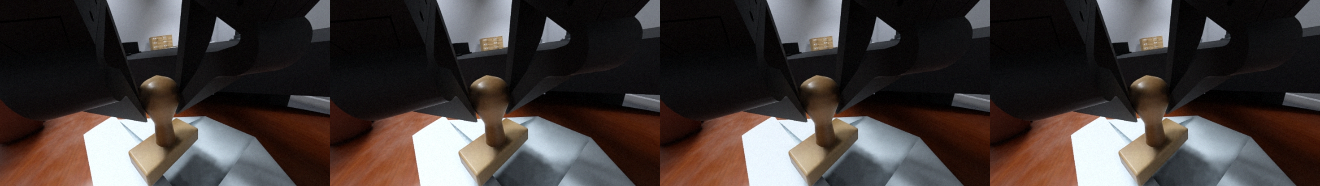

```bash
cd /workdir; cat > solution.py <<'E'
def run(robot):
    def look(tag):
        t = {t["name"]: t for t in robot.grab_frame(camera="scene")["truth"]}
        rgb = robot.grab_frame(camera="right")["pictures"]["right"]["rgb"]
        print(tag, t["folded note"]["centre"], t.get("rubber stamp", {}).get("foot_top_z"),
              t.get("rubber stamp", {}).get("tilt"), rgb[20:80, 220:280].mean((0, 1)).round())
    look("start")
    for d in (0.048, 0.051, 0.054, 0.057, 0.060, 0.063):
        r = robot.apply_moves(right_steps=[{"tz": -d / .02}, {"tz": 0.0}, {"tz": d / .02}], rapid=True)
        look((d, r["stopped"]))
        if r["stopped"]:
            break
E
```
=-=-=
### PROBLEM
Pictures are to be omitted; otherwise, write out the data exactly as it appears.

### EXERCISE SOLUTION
```bash
cd /workdir; cat > solution.py <<'E'
def run(robot):
    def look(tag):
        t = {t["name"]: t for t in robot.grab_frame(camera="scene")["truth"]}
        rgb = robot.grab_frame(camera="right")["pictures"]["right"]["rgb"]
        print(tag, t["folded note"]["centre"], t.get("rubber stamp", {}).get("foot_top_z"),
              t.get("rubber stamp", {}).get("tilt"), rgb[20:80, 220:280].mean((0, 1)).round())
    look("start")
    for d in (0.048, 0.051, 0.054, 0.057, 0.060, 0.063):
        r = robot.apply_moves(right_steps=[{"tz": -d / .02}, {"tz": 0.0}, {"tz": d / .02}], rapid=True)
        look((d, r["stopped"]))
        if r["stopped"]:
            break
E
```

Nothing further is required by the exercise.